Background Genomic relationship matrices are used to obtain genomic inbreeding coefficients. However, there are several methodologies to compute these matrices and there is still an unresolved debate on which one provides the best estimate of inbreeding. In this study, we investigated measures of inbreeding obtained from five genomic matrices, including the Nejati-Javaremi allelic relationship matrix (FNEJ), the Li and Horvitz matrix based on excess of homozygosity (FL&H), and the VanRaden (methods 1, FVR1, and 2, FVR2) and Yang (FYAN) genomic relationship matrices. We derived expectations for each inbreeding coefficient, assuming a single locus model, and used these expectations to explain the patterns of the coefficients that were computed from thousands of single nucleotide polymorphism genotypes in a population of Iberian pigs. Results Except for FNEJ, the evaluated measures of inbreeding do not match with the original definitions of inbreeding coefficient of Wright (correlation) or Malécot (probability).

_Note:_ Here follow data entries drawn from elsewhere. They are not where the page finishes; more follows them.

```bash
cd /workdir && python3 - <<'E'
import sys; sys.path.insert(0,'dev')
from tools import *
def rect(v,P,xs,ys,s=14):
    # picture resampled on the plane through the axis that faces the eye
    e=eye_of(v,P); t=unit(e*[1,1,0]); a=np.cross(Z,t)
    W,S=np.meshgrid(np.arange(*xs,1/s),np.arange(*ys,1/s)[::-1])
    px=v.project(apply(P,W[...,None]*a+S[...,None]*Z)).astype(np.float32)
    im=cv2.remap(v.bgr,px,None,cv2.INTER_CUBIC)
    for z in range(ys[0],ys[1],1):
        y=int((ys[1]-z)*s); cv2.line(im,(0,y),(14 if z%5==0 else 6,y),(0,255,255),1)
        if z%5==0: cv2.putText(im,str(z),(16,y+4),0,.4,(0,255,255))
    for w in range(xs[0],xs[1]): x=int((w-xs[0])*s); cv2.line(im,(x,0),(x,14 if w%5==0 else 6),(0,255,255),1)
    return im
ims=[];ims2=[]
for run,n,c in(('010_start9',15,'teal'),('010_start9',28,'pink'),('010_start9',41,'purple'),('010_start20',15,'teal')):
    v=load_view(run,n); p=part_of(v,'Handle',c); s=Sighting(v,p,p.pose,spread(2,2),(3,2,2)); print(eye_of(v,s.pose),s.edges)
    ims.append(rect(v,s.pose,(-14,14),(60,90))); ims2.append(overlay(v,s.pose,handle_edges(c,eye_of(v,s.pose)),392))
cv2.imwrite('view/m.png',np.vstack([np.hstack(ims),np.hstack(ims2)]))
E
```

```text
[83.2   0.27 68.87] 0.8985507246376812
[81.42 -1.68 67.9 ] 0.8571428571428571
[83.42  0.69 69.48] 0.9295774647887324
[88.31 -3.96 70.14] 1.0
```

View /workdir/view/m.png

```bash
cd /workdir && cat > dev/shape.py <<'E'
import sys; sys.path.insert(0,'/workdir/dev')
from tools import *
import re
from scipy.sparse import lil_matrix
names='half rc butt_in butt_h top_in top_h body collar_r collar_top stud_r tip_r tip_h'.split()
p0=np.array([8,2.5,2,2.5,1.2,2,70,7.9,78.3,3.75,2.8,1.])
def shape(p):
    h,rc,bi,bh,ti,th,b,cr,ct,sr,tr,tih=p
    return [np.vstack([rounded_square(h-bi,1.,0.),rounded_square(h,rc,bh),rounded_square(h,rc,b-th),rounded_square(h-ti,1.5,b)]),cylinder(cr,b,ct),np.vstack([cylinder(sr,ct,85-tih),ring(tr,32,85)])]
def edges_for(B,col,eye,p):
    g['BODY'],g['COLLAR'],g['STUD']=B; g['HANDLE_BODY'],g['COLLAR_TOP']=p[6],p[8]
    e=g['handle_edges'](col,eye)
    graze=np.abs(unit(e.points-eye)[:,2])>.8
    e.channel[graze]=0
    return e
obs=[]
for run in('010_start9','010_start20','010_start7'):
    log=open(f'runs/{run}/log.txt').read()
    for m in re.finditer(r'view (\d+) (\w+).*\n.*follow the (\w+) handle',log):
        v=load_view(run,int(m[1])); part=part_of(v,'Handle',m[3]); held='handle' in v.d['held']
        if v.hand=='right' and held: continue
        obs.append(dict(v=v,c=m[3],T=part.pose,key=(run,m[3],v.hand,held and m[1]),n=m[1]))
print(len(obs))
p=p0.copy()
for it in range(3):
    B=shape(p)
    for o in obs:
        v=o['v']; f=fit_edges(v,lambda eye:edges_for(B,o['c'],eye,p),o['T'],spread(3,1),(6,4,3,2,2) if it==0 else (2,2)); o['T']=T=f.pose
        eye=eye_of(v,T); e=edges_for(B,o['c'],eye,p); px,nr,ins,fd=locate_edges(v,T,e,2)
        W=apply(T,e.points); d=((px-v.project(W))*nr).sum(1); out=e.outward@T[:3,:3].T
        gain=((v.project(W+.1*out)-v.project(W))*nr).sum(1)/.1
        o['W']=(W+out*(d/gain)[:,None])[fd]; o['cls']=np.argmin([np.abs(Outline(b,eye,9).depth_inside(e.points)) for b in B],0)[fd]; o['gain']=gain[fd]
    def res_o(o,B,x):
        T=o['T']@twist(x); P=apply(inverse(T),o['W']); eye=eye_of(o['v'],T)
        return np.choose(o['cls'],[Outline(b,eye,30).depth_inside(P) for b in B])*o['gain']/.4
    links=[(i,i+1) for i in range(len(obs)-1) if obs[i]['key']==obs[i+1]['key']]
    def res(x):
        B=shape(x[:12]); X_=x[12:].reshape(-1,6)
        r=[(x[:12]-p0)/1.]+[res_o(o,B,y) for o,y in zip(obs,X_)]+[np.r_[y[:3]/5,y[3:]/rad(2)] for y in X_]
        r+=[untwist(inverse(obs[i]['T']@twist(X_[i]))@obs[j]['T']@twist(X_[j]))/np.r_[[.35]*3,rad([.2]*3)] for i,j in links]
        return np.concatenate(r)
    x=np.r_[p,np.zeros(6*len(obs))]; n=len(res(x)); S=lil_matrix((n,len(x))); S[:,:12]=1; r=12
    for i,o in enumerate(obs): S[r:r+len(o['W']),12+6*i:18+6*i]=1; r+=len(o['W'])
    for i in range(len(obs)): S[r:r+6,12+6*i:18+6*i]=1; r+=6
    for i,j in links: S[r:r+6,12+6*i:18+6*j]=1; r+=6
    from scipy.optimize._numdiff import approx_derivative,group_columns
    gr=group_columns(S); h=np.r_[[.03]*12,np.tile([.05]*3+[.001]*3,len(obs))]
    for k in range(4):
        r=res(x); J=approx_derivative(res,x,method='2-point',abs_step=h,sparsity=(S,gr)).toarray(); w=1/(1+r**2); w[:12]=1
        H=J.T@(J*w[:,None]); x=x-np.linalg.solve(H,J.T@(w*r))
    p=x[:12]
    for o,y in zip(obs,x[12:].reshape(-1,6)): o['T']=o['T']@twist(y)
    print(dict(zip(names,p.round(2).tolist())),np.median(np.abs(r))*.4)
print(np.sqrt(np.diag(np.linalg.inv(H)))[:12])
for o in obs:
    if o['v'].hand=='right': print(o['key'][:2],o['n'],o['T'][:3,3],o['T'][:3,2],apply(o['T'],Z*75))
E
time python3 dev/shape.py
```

When inbreeding coefficients are interpreted as indicators of variability (heterozygosity) that was gained or lost relative to a base population, both FNEJ and FL&H led to sensible results but this was not the case for FVR1, FVR2 and FYAN. When variability has increased relative to the base, FVR1, FVR2 and FYAN can indicate that it decreased. In fact, based on FYAN, variability is not expected to increase. When variability has decreased, FVR1 and FVR2 can indicate that it has increased. Finally, these three coefficients can indicate that more variability than that present in the base population can be lost, which is also unreasonable. The patterns for these coefficients observed in the pig population were very different, following the derived expectations. As a consequence, the rate of inbreeding depression estimated based on these inbreeding coefficients differed not only in magnitude but also in sign. Conclusions Genomic inbreeding coefficients obtained from the diagonal elements of genomic matrices can lead to inconsistent results in terms of gain and loss of genetic variability and inbreeding depression estimates, and thus to misleading interpretations. Although these matrices have proven to be very efficient in increasing the accuracy of genomic predictions, they do not always provide a useful measure of inbreeding.